As this issue of the Big Bear Grizzly is going to press, Big Bear High School is taking part in a program called Every 15 Minutes. It’s designed to send a message to high school students about the consequences that come with driving impaired or distracted.

Every 15 Minutes originated in Canada and came to the U.S. in 1995 in Chico, California. The program spans two days targeting high school juniors and seniors but the entire student body is affected. Students, staff and first responders are involved.

Day one involves a fake traffic collision that can be very graphic and realistic. The crash shows a lot of fake blood and usually involves one or more fake fatalities. The actors, who are high school  juniors and seniors, are given sobriety tests, questioned by authorities and those “fatalities” are loaded into body bags and taken away. The seriously injured are loaded into ambulances and rushed to the hospital.

All this takes place outside the high school while the rest of the student body watches. Every 15 Minutes is a powerful program with an even more powerful message. Don’t drink and drive, don’t text and drive. Don’t drive distracted or impaired. The results can be deadly.

As teenagers, we believe we are invincible. When we are teens we believe we will live forever. We have our entire lives ahead of us: college, career, marriage, families.

Until one of us doesn’t.

Doesn’t make it to college, doesn’t embark on a career, get married or have a family. Doesn’t make it to tomorrow.

Every 15 Minutes is a well-designed program that shows what ifs. What if we drank at the grad night party and drove home? What if we got drunk because we had a fight with our boyfriend or girlfriend or mom or dad? What if we just texted our best friend while driving? What if we got high before the dance, skipped it and drove down the hill?

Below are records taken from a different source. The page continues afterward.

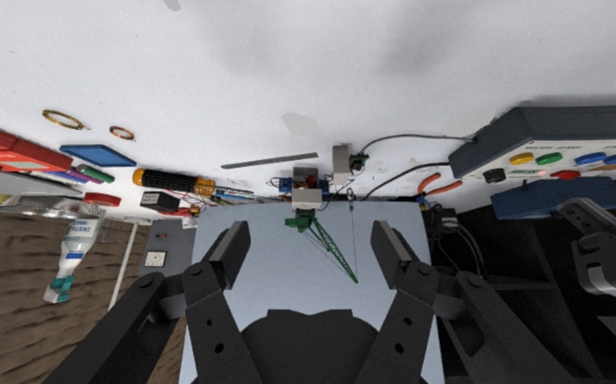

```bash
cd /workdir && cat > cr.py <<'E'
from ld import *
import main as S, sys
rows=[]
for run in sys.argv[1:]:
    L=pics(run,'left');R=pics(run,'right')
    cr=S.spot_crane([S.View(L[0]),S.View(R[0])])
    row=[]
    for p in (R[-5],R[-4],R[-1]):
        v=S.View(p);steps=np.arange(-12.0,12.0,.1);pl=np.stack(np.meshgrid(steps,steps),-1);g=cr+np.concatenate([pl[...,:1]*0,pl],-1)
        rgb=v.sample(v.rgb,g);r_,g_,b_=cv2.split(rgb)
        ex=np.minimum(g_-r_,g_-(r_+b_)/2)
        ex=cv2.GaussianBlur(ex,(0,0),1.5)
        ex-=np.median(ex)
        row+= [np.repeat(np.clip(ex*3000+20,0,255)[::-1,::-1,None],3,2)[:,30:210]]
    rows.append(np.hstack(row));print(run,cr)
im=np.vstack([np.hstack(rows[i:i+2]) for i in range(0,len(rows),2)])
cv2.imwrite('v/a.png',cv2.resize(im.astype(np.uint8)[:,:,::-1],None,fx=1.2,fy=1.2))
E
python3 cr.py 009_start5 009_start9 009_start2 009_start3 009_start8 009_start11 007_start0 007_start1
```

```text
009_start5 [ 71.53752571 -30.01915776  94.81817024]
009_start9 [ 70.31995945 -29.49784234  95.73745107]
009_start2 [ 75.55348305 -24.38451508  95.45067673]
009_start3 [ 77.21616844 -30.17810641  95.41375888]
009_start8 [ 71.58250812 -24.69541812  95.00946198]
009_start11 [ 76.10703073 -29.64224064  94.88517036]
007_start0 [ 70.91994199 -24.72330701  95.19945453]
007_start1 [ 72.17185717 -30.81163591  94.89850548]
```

Every what if could lead to disaster. We know how powerful the message behind Every 15 Minutes is, because as adults we’ve known the one who didn’t make it. As teens, you most likely haven’t lost a best friend, a family member or even a classmate to any of the scenarios, so the message hasn’t sunk in yet. We hope you never have to experience the death of someone close to you due to poor decisions. We hope the message of Every 15 Minutes is enough to have you think twice before you get behind the wheel impaired or drive distracted.

We are positive your parents would rather give you a ride home after a poor decision than mourn your death. Don’t be a statistic.